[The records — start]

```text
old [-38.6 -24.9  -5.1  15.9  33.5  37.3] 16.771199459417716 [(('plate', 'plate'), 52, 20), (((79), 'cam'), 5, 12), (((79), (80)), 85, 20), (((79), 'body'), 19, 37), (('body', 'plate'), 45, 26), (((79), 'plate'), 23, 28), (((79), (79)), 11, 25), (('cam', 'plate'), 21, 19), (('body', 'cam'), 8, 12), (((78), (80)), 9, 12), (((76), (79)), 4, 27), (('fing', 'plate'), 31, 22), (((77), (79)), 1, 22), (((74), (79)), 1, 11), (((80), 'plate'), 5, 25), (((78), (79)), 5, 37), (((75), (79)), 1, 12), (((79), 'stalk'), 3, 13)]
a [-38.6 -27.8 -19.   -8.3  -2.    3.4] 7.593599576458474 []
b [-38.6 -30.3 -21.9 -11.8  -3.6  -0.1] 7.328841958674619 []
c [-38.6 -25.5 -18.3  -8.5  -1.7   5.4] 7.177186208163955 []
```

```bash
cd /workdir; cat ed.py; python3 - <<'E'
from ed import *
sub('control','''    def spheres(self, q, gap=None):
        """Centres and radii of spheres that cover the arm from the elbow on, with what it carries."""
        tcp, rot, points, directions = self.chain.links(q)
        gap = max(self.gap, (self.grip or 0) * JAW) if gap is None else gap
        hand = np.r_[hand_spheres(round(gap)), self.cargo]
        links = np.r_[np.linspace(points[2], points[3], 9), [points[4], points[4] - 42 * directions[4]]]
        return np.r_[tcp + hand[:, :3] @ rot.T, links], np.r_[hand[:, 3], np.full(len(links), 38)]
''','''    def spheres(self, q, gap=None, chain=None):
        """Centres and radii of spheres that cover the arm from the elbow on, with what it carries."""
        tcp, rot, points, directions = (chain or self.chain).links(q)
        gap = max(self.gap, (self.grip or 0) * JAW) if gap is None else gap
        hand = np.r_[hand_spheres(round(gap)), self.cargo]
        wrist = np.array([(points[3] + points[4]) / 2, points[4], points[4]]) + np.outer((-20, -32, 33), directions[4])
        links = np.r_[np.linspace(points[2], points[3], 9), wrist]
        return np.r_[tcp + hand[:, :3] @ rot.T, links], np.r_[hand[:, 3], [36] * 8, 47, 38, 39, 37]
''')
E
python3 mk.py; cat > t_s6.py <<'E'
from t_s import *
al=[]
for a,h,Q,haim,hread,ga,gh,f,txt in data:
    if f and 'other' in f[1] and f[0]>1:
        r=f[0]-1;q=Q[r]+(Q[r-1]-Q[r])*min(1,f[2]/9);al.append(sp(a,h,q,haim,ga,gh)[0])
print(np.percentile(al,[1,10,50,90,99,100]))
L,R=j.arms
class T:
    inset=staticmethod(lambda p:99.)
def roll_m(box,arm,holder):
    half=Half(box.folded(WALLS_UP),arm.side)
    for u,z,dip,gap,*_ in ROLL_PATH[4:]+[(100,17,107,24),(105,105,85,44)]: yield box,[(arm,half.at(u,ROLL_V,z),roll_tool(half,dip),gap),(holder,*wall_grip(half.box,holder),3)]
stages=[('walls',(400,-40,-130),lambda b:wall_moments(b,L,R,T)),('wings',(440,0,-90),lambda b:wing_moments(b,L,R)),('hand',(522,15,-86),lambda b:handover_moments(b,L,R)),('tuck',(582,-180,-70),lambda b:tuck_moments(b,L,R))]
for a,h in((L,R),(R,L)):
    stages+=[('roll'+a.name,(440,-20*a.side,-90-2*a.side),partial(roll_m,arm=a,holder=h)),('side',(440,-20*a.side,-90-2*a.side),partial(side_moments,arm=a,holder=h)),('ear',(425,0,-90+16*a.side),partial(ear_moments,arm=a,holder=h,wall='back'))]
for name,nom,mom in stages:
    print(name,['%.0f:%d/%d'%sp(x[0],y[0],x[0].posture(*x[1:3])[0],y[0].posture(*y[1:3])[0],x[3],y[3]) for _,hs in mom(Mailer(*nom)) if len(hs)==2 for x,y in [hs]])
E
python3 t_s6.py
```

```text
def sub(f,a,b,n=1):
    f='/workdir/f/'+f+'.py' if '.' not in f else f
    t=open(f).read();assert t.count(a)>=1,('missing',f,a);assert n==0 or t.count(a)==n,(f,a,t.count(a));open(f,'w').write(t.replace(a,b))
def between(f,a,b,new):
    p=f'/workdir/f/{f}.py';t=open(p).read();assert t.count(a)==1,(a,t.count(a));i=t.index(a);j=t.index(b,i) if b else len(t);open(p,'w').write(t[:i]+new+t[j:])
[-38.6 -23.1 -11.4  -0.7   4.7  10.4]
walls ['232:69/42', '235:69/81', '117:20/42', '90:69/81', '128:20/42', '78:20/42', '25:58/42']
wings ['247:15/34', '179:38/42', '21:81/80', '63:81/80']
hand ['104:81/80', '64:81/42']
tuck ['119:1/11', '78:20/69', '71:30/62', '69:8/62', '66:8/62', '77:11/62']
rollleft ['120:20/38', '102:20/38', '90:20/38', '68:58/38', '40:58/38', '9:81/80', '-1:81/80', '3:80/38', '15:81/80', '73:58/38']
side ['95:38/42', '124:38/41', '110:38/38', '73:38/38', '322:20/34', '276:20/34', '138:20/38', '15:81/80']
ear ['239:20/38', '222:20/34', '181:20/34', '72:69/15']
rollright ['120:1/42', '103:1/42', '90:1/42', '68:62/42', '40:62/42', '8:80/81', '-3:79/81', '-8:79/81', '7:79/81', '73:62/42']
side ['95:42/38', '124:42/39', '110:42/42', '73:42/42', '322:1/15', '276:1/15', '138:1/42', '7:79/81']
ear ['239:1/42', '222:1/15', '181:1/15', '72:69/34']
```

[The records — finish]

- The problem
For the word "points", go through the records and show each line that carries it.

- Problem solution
        tcp, rot, points, directions = self.chain.links(q)
        links = np.r_[np.linspace(points[2], points[3], 9), [points[4], points[4] - 42 * directions[4]]]
        tcp, rot, points, directions = (chain or self.chain).links(q)
        wrist = np.array([(points[3] + points[4]) / 2, points[4], points[4]]) + np.outer((-20, -32, 33), directions[4])
        links = np.r_[np.linspace(points[2], points[3], 9), wrist]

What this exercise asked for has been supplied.